В такие минуты лицо его деревенело, он тяжело и долго молчал, глядя в сторону, а потом говорил: «Не проси много, твое желание может исполниться»… Ну, если вообще что-нибудь говорил.
Хариус под рукой затрепыхался, плавники кольнули ладонь, и рыбина плюхнулась в воду.

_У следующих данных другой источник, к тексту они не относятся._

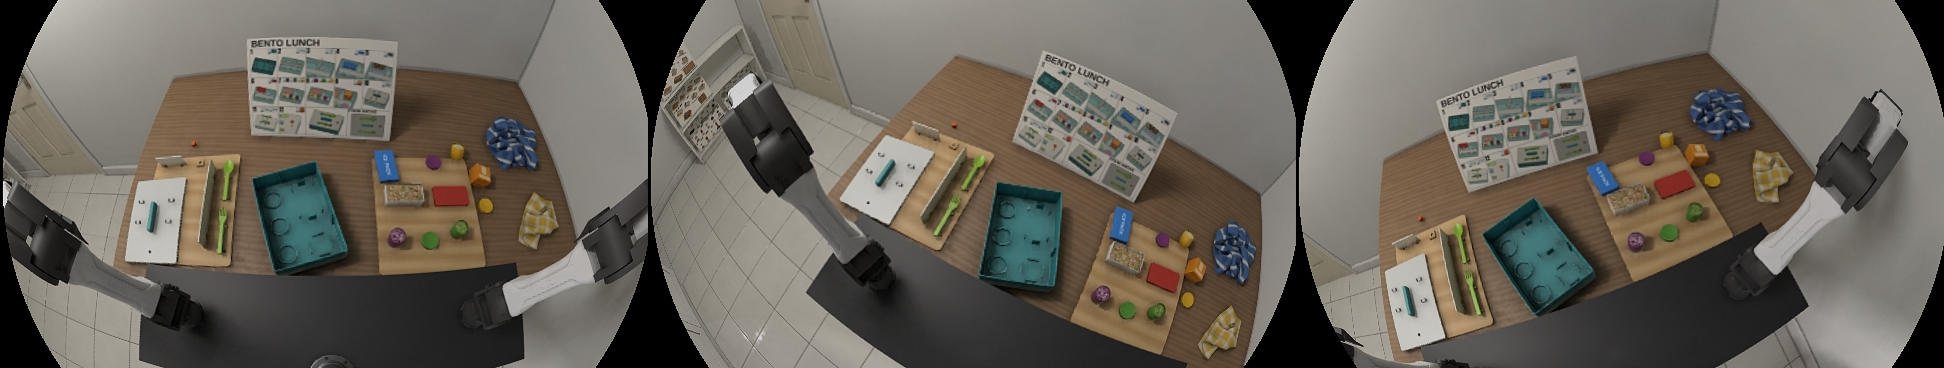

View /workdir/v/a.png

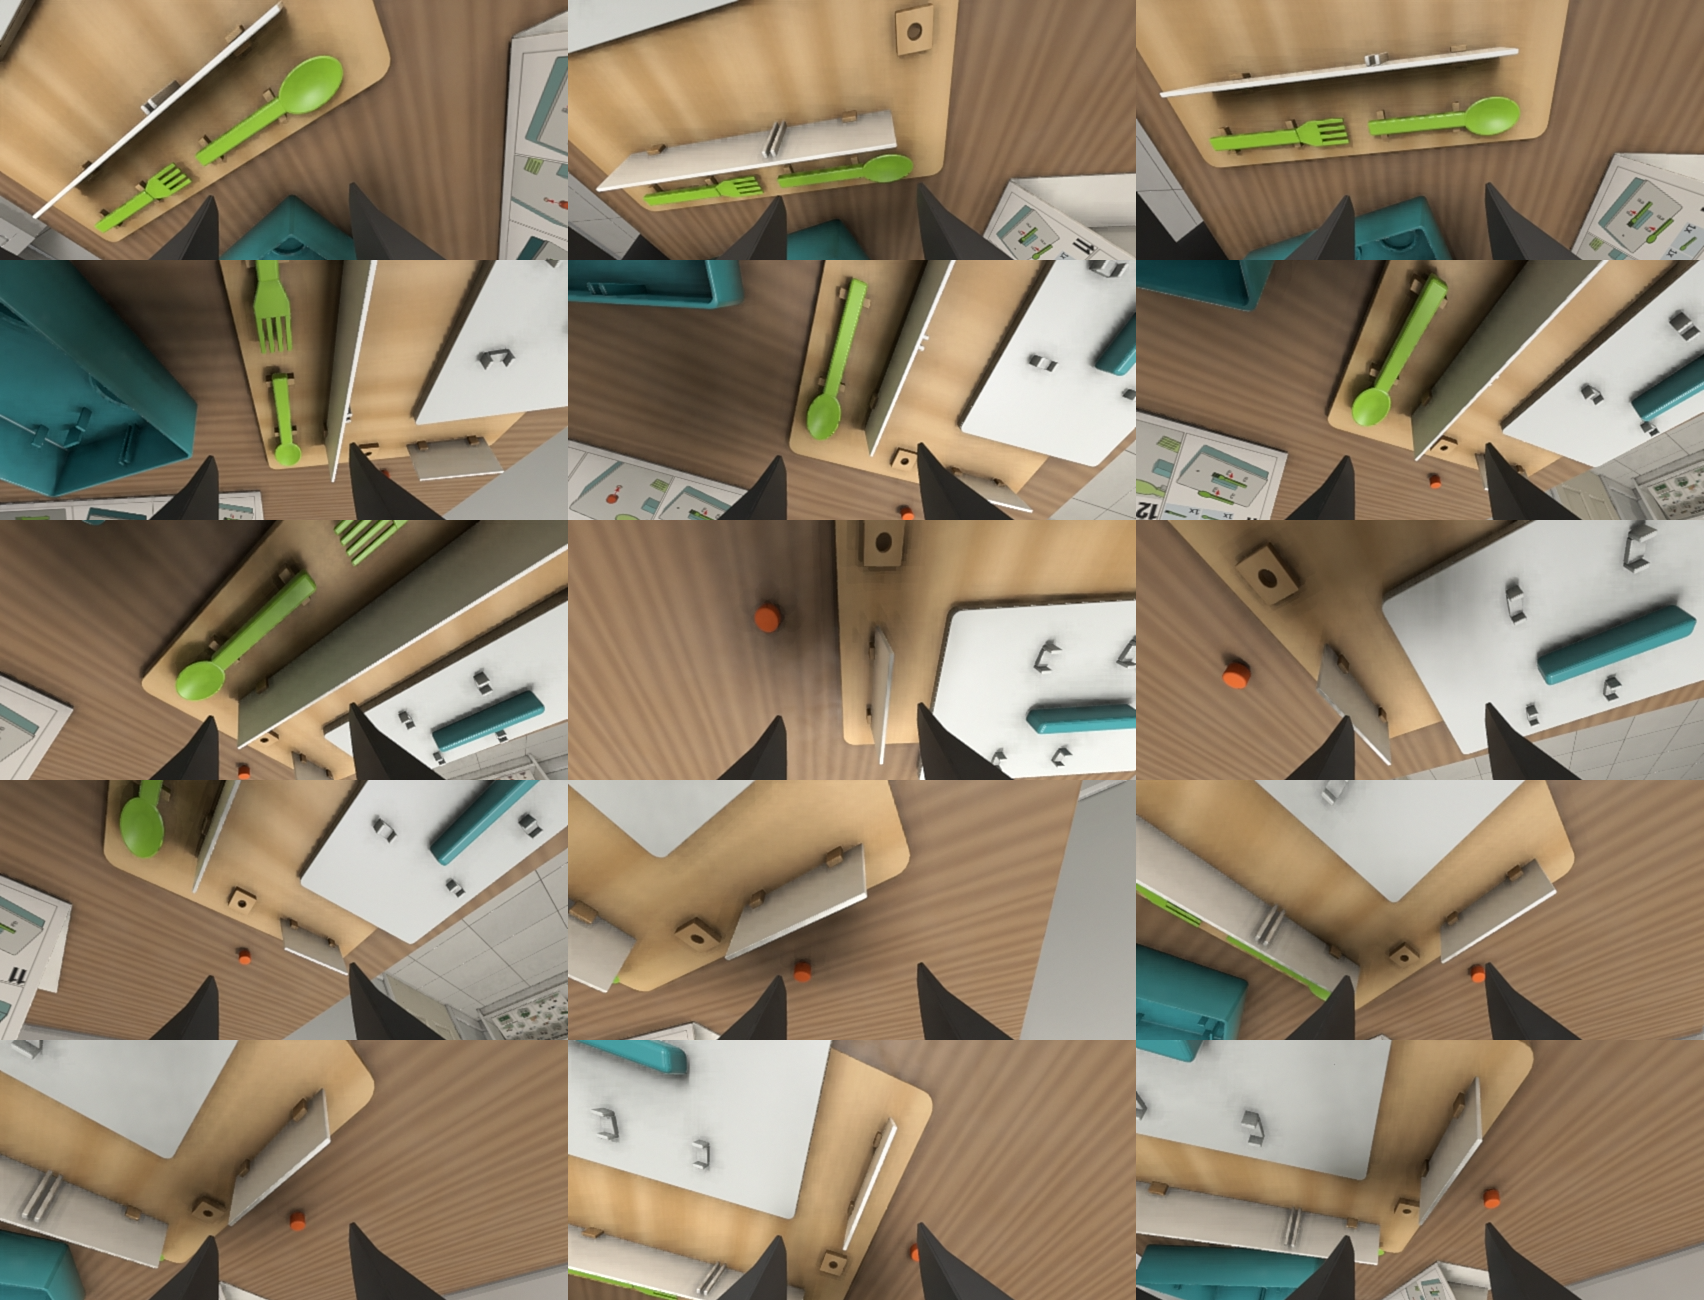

Солнце вполглаза пустило Степану зайчика над макушками сопок. По воде рассыпалась рыбья чешуя, подкрашенная холодной кровью. Он прикрыл лицо ладонью и увидел на берегу Сергачева с банкой пива в руке. Виктор вяло махнул рукой. Чего это он в такую рань? Не рассвет же встречать?
Степан неловко подхватил лесу, дернул плечом: сумка с уловом оттягивала, достанет не только на завтрак…
Он побрел к берегу, пересекая течение.
Ведьмин палец погрозил в спину: «Не проси много…»
* * *
Ствол «Вепря» уставился Сергачеву в лицо черным глазом.
Маслянисто блестел магазин, белая искра сорвалась с затвора. За прицельной планкой — мутное пятно вместо лица стрелка: взгляд-то прикован к темноте, на дне которой сидит смерть, за секунды до того, как толкнуться вперед, ударить кувалдой, сминая кости и хрящи, сдирая лоскуты кожи со скул горячими пороховыми газами, вышибая глаза, уже лопнувшие как перезрелые виноградины. Вряд ли дробь продырявит лобные кости, да и незачем, энергия удара уже расплющила мозг о внутренние стенки вместе со всем эфемерным содержимым, что составляло его такое важное и единственное Я на всем белом свете…
Виктор открыл глаза и тут же зажмурился.
«Белый» свет оказался приглушенного бутылочно-зеленого цвета, но резал как бритва. Неосторожное движение отзывалось в голове острым болезненным спазмом, коротким и ветвистым как молния. Боль глухими раскатами металась от виска к виску, сердце стучало часто и глухо.